At that exact moment the dark shape burst through the other door and came at me. A terrifying, haunting blackness. Panicking I ran into the room, George looked up in surprise but then his face went a pale white as he saw the dark shape hurtling into the room behind me. In a moment of cowardice I dove under the blankets in the corner to hide and all I could do was muffle my screams and cry as I heard it kill him.

It wasn’t long before it was satiated and I heard the shape shuffle out back to it’s dark crevice. I crawled out from the blankets over to George and gasped in horror. A jagged plane wing had been shoved into his eye, the body impaled into his stomach, the other pieces were scattered around him, covered in blood.

“George,” I whimpered, cradling him, “I’m sorry. I’m sorry.”

His body was limp in my arms. I don’t know how long I sat there crying but soon I heard the creature beginning to stir in the distance and panic gripped me once again. As I went to wipe my eyes I saw the blood on my hands and a cold sobering chill took over. I had to get out. Before the creature found me. I dragged George’s body over to the blankets to cover him up and used some from the top of the pile to cover the bloodstains on the floor fearing the scent may draw the creature. With everything hidden, I silently snuck out the room and as far down the corridor as I could get.

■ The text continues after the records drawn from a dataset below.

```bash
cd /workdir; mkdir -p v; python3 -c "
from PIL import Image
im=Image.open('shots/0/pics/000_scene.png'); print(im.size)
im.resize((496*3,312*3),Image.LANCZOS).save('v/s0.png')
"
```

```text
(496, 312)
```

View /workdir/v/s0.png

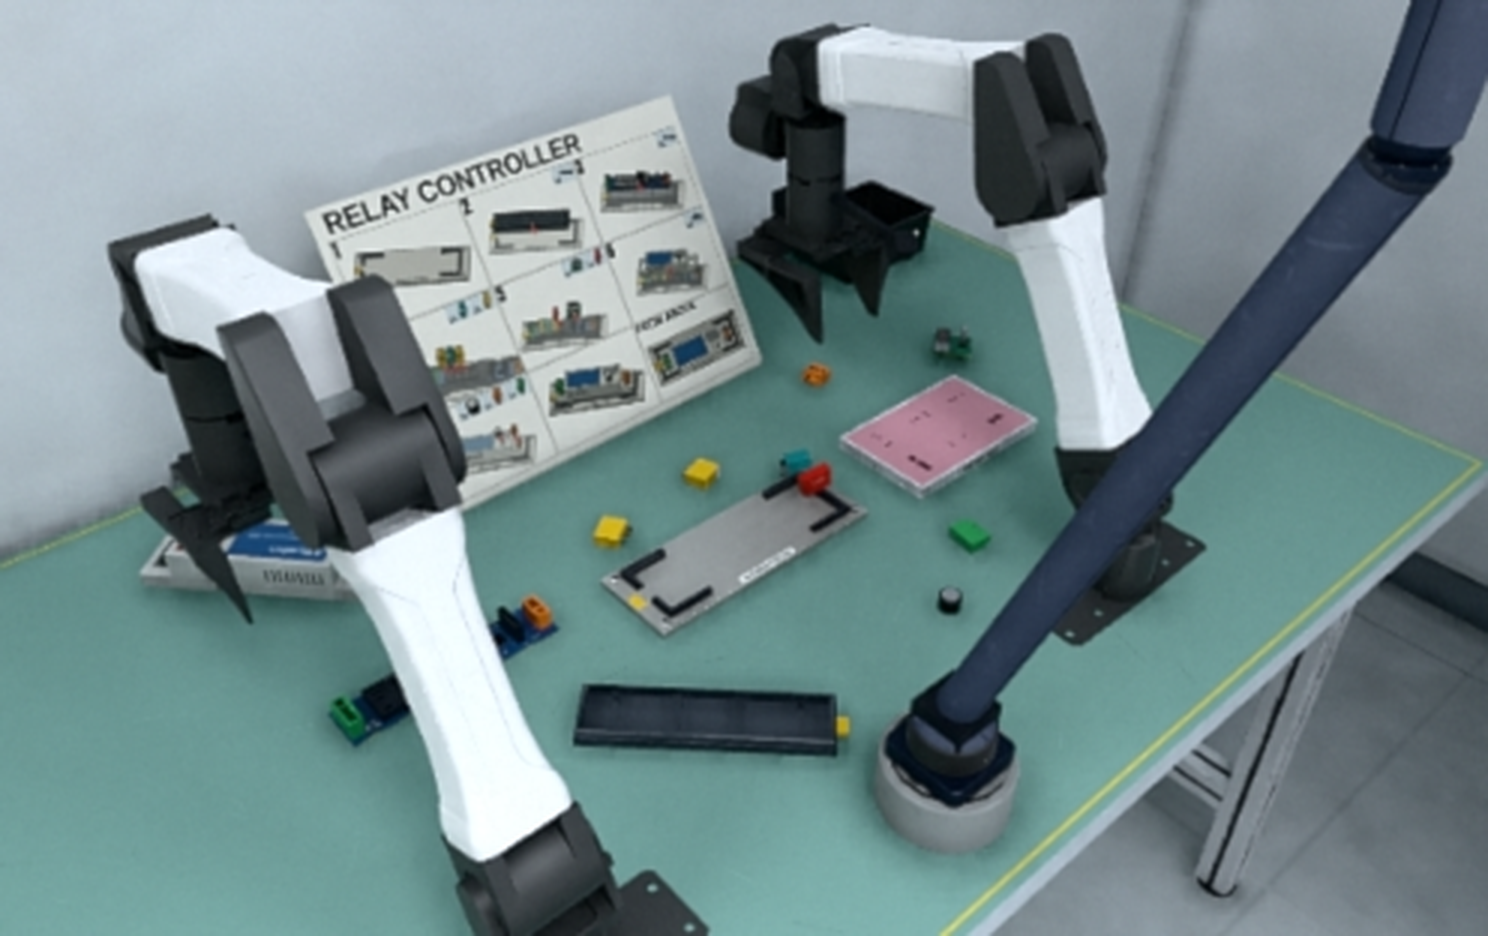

“Children?” I heard it croak as it shuffled through the kitchen. I quickly opened a nearby door and ducked inside, leaving a thin gap to look through. I watched as it shambled with ragged breaths past me toward the room we’d been playing in. I waited until I heard it open the door and step inside before sneaking quickly and quietly into the kitchen.

* * * * * *

As soon as I heard the scream I knew I had no choice but to try and fight it off. I stood in the kitchen with my knife out in front of me as the creature’s footsteps thundered louder and louder towards me. It skittered into the kitchen at a nightmarish speed. It’s limbs flailing as it head whipped around looking for me.

“I’m not afraid of you!” I said, my hand trembling as fresh tears began to fall.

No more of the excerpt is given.